To reconcile aggressive AI adoption with rising consumer concern, marketers should pursue a trust-first strategy that includes:

  1. Transparency and consent: Be explicit about what data you collect, why, and how AI uses it. Offer easy opt-outs and granular controls.
  2. Data minimisation: Collect only what’s necessary to deliver clear, demonstrable value. Less data means less risk and often better customer acceptance.
  3. Human oversight: Keep people in the loop for high-impact decisions; use AI for suggestion, humans for judgment.
  4. Explainability: Build simple explanations for recommendations so customers understand why a product was suggested.
  5. Rigorous measurement: Track not just short-term engagement metrics but long-term trust and retention signals.
  6. Ethics-by-design: Embed fairness, privacy and safety into model development and campaign workflows.
  7. Cross-functional governance: Align legal, security, product and marketing teams to enforce consistent standards.

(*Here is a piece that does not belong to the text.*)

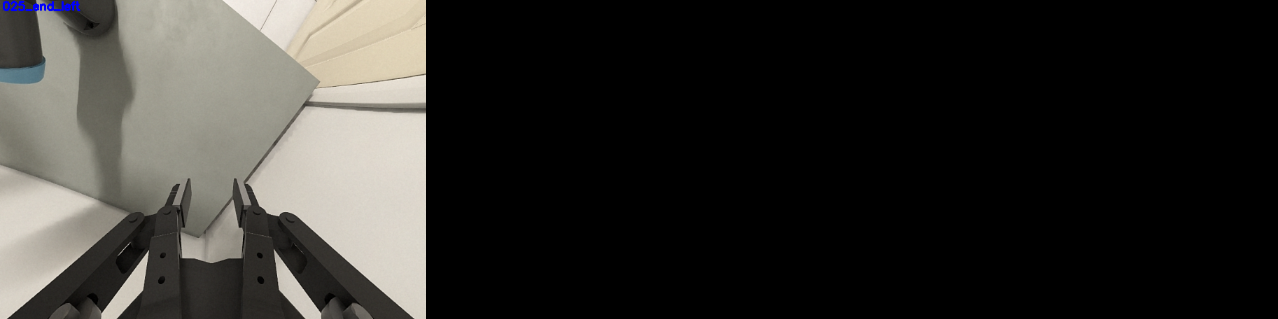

Regulation and innovation: finding the balance

Policymakers face a delicate job: protecting consumers without freezing creativity. A pragmatic approach is to prioritize outcomes-based rules and sandbox environments where companies can test responsible AI in real-world settings. Standards and certification for data handling and model safety can help restore public confidence while allowing marketers room to innovate.

Bottom line

AI is already a workhorse for marketing — it speeds work, surfaces insights and can materially improve performance. But the technology’s long-term value depends on rebuilding consumer trust. That means shifting from indiscriminate personalisation to purposeful, transparent experiences that respect privacy and provide clear value. Brands that make trust a strategic priority will not only avoid reputational risk; they’ll earn the richer, sustainable relationships that make AI-powered marketing truly worthwhile.